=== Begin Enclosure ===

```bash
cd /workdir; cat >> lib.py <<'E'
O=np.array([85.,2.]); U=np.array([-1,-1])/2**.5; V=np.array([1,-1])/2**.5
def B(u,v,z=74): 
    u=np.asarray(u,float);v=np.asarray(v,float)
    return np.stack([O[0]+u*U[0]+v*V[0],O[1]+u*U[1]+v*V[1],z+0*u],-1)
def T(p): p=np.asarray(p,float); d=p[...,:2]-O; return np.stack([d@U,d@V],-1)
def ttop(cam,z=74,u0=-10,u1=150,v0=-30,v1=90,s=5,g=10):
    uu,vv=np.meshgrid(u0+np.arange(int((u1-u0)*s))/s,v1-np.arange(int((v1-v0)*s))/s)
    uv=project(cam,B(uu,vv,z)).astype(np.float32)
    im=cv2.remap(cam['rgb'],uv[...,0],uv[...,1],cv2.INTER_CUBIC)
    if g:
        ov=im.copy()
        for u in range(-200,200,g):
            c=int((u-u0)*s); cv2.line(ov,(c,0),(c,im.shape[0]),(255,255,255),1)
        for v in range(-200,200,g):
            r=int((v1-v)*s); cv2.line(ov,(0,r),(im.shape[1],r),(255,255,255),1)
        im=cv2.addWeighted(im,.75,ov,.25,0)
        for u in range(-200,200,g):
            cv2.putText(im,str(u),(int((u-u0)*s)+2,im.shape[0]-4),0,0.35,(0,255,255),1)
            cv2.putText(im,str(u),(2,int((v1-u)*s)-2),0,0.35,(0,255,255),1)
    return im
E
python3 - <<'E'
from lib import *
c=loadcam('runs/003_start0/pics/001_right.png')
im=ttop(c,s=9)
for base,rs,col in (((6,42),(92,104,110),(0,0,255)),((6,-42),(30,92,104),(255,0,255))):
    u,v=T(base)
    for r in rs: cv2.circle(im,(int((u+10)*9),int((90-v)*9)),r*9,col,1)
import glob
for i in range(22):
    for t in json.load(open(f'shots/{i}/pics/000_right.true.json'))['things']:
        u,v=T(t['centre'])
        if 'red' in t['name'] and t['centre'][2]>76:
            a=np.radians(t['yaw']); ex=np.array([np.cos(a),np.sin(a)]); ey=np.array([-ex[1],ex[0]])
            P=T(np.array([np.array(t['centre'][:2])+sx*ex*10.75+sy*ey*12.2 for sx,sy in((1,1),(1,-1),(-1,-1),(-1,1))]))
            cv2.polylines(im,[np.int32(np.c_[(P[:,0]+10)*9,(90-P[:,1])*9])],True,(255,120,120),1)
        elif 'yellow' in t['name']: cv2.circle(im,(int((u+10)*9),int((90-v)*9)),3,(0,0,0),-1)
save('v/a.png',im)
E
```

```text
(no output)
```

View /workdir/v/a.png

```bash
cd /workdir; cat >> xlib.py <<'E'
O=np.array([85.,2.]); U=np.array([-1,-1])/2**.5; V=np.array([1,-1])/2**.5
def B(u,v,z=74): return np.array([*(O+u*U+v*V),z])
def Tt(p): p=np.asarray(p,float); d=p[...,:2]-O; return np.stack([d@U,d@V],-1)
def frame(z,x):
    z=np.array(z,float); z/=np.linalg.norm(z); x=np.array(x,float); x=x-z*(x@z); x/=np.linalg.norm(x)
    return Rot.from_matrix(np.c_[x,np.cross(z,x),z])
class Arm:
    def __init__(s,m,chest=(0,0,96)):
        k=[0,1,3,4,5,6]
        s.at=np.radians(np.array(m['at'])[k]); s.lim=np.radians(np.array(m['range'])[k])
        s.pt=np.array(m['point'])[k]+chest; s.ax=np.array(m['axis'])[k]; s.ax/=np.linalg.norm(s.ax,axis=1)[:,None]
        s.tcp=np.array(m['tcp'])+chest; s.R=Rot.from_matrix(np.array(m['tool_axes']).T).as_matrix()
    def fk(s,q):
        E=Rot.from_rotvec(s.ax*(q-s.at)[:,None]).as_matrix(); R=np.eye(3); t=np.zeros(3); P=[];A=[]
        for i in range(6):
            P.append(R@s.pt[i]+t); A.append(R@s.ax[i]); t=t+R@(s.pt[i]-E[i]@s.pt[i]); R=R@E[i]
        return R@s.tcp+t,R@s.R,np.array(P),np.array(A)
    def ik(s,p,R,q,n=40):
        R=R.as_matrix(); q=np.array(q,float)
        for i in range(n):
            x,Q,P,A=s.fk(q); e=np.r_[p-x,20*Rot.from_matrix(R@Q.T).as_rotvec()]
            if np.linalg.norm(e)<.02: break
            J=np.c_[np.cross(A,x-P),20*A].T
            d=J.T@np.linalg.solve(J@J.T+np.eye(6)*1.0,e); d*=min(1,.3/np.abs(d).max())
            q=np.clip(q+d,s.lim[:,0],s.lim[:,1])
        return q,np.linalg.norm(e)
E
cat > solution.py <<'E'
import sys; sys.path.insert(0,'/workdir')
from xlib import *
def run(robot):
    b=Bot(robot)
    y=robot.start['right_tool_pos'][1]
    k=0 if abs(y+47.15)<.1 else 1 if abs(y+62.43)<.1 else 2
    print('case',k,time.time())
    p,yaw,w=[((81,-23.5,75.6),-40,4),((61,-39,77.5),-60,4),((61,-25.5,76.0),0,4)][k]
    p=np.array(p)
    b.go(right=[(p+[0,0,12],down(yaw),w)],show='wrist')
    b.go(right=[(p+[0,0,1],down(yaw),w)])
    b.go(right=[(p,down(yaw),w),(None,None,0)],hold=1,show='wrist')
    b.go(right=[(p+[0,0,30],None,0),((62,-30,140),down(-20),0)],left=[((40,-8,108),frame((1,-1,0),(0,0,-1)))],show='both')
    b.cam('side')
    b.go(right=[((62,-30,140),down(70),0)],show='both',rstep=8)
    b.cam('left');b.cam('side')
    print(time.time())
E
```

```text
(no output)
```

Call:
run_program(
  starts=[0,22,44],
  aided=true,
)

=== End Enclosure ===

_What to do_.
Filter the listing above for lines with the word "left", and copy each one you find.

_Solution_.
    b.go(right=[(p+[0,0,30],None,0),((62,-30,140),down(-20),0)],left=[((40,-8,108),frame((1,-1,0),(0,0,-1)))],show='both')
    b.cam('left');b.cam('side')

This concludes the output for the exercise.